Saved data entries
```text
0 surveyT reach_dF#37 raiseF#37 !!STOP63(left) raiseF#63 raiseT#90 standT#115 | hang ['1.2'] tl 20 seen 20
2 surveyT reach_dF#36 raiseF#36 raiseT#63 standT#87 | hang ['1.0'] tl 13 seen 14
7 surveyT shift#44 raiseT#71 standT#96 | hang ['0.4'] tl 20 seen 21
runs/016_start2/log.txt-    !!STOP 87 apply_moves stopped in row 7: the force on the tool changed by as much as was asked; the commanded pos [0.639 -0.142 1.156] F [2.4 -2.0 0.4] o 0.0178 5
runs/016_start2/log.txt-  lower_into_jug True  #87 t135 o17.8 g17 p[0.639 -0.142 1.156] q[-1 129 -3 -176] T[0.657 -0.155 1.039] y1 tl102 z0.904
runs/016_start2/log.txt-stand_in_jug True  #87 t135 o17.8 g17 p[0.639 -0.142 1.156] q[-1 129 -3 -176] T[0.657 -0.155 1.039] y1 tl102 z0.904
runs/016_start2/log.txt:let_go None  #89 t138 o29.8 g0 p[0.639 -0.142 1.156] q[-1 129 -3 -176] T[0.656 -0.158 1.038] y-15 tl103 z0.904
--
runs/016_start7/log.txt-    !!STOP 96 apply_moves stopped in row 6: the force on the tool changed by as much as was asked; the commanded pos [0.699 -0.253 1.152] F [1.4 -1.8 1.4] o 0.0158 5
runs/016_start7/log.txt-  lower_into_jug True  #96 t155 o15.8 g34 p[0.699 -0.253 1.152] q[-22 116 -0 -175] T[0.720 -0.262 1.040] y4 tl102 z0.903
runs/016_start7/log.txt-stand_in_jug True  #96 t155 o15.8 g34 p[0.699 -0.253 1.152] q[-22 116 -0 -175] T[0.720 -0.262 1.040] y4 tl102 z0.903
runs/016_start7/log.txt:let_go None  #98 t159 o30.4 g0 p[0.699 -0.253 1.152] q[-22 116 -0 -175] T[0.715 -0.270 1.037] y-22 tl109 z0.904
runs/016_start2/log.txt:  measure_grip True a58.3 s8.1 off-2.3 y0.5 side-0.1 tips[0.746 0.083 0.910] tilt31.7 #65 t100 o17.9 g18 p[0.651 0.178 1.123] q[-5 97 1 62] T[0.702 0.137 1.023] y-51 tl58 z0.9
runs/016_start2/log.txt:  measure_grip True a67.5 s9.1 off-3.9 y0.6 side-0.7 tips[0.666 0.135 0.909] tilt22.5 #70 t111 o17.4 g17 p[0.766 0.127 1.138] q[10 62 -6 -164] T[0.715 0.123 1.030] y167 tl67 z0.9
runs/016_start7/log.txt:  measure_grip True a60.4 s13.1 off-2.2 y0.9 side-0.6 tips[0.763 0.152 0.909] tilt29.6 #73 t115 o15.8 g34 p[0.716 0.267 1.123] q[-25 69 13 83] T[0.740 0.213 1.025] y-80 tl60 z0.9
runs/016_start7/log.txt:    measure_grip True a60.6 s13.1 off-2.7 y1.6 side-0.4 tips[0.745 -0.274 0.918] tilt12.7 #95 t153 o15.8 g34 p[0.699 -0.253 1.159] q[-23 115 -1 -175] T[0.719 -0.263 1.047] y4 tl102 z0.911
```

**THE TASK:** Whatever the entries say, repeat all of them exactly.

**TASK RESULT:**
```text
0 surveyT reach_dF#37 raiseF#37 !!STOP63(left) raiseF#63 raiseT#90 standT#115 | hang ['1.2'] tl 20 seen 20
2 surveyT reach_dF#36 raiseF#36 raiseT#63 standT#87 | hang ['1.0'] tl 13 seen 14
7 surveyT shift#44 raiseT#71 standT#96 | hang ['0.4'] tl 20 seen 21
runs/016_start2/log.txt-    !!STOP 87 apply_moves stopped in row 7: the force on the tool changed by as much as was asked; the commanded pos [0.639 -0.142 1.156] F [2.4 -2.0 0.4] o 0.0178 5
runs/016_start2/log.txt-  lower_into_jug True  #87 t135 o17.8 g17 p[0.639 -0.142 1.156] q[-1 129 -3 -176] T[0.657 -0.155 1.039] y1 tl102 z0.904
runs/016_start2/log.txt-stand_in_jug True  #87 t135 o17.8 g17 p[0.639 -0.142 1.156] q[-1 129 -3 -176] T[0.657 -0.155 1.039] y1 tl102 z0.904
runs/016_start2/log.txt:let_go None  #89 t138 o29.8 g0 p[0.639 -0.142 1.156] q[-1 129 -3 -176] T[0.656 -0.158 1.038] y-15 tl103 z0.904
--
runs/016_start7/log.txt-    !!STOP 96 apply_moves stopped in row 6: the force on the tool changed by as much as was asked; the commanded pos [0.699 -0.253 1.152] F [1.4 -1.8 1.4] o 0.0158 5
runs/016_start7/log.txt-  lower_into_jug True  #96 t155 o15.8 g34 p[0.699 -0.253 1.152] q[-22 116 -0 -175] T[0.720 -0.262 1.040] y4 tl102 z0.903
runs/016_start7/log.txt-stand_in_jug True  #96 t155 o15.8 g34 p[0.699 -0.253 1.152] q[-22 116 -0 -175] T[0.720 -0.262 1.040] y4 tl102 z0.903
runs/016_start7/log.txt:let_go None  #98 t159 o30.4 g0 p[0.699 -0.253 1.152] q[-22 116 -0 -175] T[0.715 -0.270 1.037] y-22 tl109 z0.904
runs/016_start2/log.txt:  measure_grip True a58.3 s8.1 off-2.3 y0.5 side-0.1 tips[0.746 0.083 0.910] tilt31.7 #65 t100 o17.9 g18 p[0.651 0.178 1.123] q[-5 97 1 62] T[0.702 0.137 1.023] y-51 tl58 z0.9
runs/016_start2/log.txt:  measure_grip True a67.5 s9.1 off-3.9 y0.6 side-0.7 tips[0.666 0.135 0.909] tilt22.5 #70 t111 o17.4 g17 p[0.766 0.127 1.138] q[10 62 -6 -164] T[0.715 0.123 1.030] y167 tl67 z0.9
runs/016_start7/log.txt:  measure_grip True a60.4 s13.1 off-2.2 y0.9 side-0.6 tips[0.763 0.152 0.909] tilt29.6 #73 t115 o15.8 g34 p[0.716 0.267 1.123] q[-25 69 13 83] T[0.740 0.213 1.025] y-80 tl60 z0.9
runs/016_start7/log.txt:    measure_grip True a60.6 s13.1 off-2.7 y1.6 side-0.4 tips[0.745 -0.274 0.918] tilt12.7 #95 t153 o15.8 g34 p[0.699 -0.253 1.159] q[-23 115 -1 -175] T[0.719 -0.263 1.047] y4 tl102 z0.911
```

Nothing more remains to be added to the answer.